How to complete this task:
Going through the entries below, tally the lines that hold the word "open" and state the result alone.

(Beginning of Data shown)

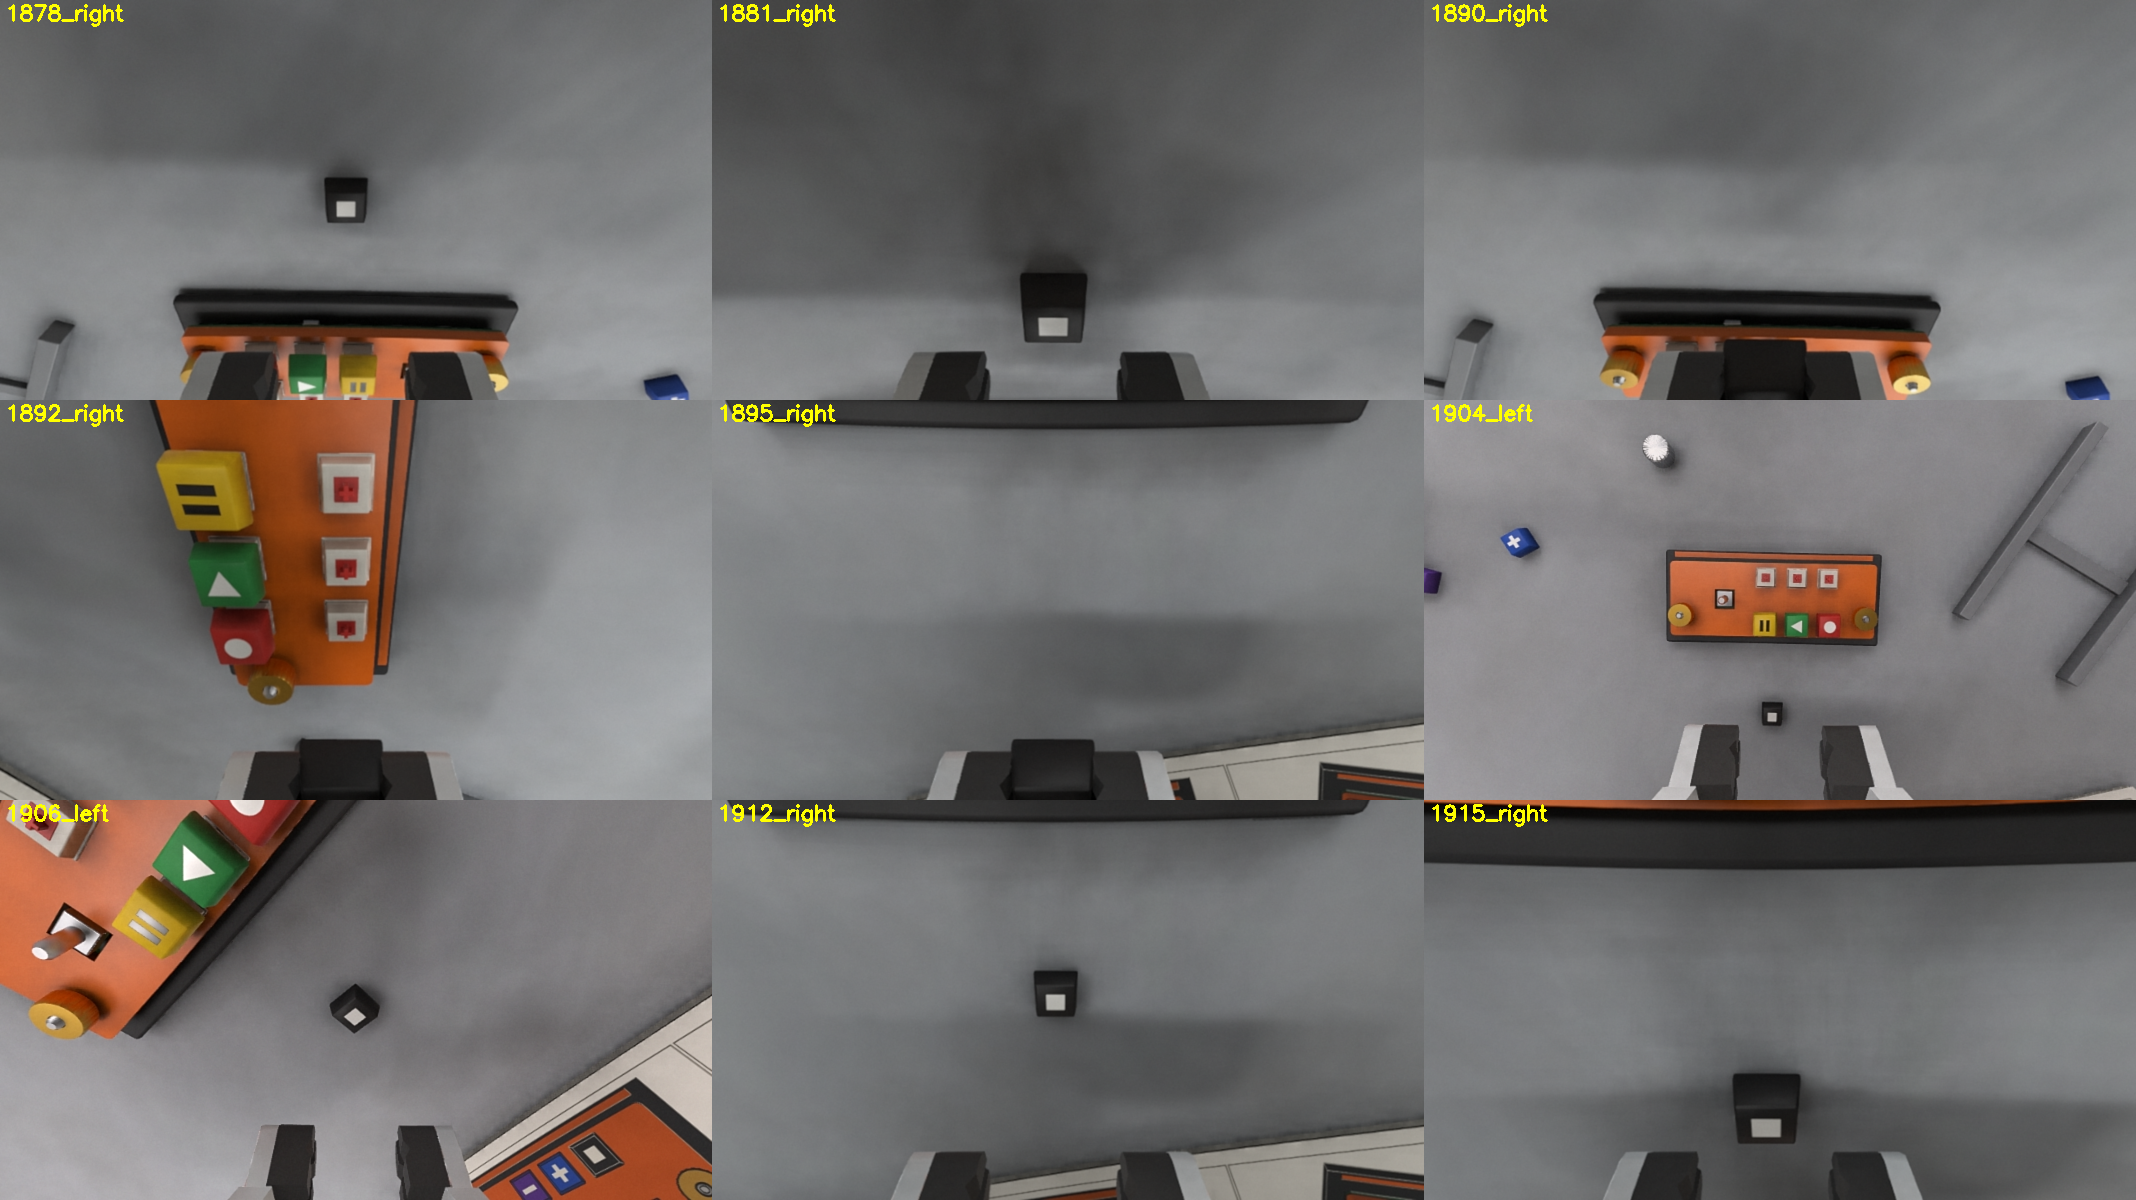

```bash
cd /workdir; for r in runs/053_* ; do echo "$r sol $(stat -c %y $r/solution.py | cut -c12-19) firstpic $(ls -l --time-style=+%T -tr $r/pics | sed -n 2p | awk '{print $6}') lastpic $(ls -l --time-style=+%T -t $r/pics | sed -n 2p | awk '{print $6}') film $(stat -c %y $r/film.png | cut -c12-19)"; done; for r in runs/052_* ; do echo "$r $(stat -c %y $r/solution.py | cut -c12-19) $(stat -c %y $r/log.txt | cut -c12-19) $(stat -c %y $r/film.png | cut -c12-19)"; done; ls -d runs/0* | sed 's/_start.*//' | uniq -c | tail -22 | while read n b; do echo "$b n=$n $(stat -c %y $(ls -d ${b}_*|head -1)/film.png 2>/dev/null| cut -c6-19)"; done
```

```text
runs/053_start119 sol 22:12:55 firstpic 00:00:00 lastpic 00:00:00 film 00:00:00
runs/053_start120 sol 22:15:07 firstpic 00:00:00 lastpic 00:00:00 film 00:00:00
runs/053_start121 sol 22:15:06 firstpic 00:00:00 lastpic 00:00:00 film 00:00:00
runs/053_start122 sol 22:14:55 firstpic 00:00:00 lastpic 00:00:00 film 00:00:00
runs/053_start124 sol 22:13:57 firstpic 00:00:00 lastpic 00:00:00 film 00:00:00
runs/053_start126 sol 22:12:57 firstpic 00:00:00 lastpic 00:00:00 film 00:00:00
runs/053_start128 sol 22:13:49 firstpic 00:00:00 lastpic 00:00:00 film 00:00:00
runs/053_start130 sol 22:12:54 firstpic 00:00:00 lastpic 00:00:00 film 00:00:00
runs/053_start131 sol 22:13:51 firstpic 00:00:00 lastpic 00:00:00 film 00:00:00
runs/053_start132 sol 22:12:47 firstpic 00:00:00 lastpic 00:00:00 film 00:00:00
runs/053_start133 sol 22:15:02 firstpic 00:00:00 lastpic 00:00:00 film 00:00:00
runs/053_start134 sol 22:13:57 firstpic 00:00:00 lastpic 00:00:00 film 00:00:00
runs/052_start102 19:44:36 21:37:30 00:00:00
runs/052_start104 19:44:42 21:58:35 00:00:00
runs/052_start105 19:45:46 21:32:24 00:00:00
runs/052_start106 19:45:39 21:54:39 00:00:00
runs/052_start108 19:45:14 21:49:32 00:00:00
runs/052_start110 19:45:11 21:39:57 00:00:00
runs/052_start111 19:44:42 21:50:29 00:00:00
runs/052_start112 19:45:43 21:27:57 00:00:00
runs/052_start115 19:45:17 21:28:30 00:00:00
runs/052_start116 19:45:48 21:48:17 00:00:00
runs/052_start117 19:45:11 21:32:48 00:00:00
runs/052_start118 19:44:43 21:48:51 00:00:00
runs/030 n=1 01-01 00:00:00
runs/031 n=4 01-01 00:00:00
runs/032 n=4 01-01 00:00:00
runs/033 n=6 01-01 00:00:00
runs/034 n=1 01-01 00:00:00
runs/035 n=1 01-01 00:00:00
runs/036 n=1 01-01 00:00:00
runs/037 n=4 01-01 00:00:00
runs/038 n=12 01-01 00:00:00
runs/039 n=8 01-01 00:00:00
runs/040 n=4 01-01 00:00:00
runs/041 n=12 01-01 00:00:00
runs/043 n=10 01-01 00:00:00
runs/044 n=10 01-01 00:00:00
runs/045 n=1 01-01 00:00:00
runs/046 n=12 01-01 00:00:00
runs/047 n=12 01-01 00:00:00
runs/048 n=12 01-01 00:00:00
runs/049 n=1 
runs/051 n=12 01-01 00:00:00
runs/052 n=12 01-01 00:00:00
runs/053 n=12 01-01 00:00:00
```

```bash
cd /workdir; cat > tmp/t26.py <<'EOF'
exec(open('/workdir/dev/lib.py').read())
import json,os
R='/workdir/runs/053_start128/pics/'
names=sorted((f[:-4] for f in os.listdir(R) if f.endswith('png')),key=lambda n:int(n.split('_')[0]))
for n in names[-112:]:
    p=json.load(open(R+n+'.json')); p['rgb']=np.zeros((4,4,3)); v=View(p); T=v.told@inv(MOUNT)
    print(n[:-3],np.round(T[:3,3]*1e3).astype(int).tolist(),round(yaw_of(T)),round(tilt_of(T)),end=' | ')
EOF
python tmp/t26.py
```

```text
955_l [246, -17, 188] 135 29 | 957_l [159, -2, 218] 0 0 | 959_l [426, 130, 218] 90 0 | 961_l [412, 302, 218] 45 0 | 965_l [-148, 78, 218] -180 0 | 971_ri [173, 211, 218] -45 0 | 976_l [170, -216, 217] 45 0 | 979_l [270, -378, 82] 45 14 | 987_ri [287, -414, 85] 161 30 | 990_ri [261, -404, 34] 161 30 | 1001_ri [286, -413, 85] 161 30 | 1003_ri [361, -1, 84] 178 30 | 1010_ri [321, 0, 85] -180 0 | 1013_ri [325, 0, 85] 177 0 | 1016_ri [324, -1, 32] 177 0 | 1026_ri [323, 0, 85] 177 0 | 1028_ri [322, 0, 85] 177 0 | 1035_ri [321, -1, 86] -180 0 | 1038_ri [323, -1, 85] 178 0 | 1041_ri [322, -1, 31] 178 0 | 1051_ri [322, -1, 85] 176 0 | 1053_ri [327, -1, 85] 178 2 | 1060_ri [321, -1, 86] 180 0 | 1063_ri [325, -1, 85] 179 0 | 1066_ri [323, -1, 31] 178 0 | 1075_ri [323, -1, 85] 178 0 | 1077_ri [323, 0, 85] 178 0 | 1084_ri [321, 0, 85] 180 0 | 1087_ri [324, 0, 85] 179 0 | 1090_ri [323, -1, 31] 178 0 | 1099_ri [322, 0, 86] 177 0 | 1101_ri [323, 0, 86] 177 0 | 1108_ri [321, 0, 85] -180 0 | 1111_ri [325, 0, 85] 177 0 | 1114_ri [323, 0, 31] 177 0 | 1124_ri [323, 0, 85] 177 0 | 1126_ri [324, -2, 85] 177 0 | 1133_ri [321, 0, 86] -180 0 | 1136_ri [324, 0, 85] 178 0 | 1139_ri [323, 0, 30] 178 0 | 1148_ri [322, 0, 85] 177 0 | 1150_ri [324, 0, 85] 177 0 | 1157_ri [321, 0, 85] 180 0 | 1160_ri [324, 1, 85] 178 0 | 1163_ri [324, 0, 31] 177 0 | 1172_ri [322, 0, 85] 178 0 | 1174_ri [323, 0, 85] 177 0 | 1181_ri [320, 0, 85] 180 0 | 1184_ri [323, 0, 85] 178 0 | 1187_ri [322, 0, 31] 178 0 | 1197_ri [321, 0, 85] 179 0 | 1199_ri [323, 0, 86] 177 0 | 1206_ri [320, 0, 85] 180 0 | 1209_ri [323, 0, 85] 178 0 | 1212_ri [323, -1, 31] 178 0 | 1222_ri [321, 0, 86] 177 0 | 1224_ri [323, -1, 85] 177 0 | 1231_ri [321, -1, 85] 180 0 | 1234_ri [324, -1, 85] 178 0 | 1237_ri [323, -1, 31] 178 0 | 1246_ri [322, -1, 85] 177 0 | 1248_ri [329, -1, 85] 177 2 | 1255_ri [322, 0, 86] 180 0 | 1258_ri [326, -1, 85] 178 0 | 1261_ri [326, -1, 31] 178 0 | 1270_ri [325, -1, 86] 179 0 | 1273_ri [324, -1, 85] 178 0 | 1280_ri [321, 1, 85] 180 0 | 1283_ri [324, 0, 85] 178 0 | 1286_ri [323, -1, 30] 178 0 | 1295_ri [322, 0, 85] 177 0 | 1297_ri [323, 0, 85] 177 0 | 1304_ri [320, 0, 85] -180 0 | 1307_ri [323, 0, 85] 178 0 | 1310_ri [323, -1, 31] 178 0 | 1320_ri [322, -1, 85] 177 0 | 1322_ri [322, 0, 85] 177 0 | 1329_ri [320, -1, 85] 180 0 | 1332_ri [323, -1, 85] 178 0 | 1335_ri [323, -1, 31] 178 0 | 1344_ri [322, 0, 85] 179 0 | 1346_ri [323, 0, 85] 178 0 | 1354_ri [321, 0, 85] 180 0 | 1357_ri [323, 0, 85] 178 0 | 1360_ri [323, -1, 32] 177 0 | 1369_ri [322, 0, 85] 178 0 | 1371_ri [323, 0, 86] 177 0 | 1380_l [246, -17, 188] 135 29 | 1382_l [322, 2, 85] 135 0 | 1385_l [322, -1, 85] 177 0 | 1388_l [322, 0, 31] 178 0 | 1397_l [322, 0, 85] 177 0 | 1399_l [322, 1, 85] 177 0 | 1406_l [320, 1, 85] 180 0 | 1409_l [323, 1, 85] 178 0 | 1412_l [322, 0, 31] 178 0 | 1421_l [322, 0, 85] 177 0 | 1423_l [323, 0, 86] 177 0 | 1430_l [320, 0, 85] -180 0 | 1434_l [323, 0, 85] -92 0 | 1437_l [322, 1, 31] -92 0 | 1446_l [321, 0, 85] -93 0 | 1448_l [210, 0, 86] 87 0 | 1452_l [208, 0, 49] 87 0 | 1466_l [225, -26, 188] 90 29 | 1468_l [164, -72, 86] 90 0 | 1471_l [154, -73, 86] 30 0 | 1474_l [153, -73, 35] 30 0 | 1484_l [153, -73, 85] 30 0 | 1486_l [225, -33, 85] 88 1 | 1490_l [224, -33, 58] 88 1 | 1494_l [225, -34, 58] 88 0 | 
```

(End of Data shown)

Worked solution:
2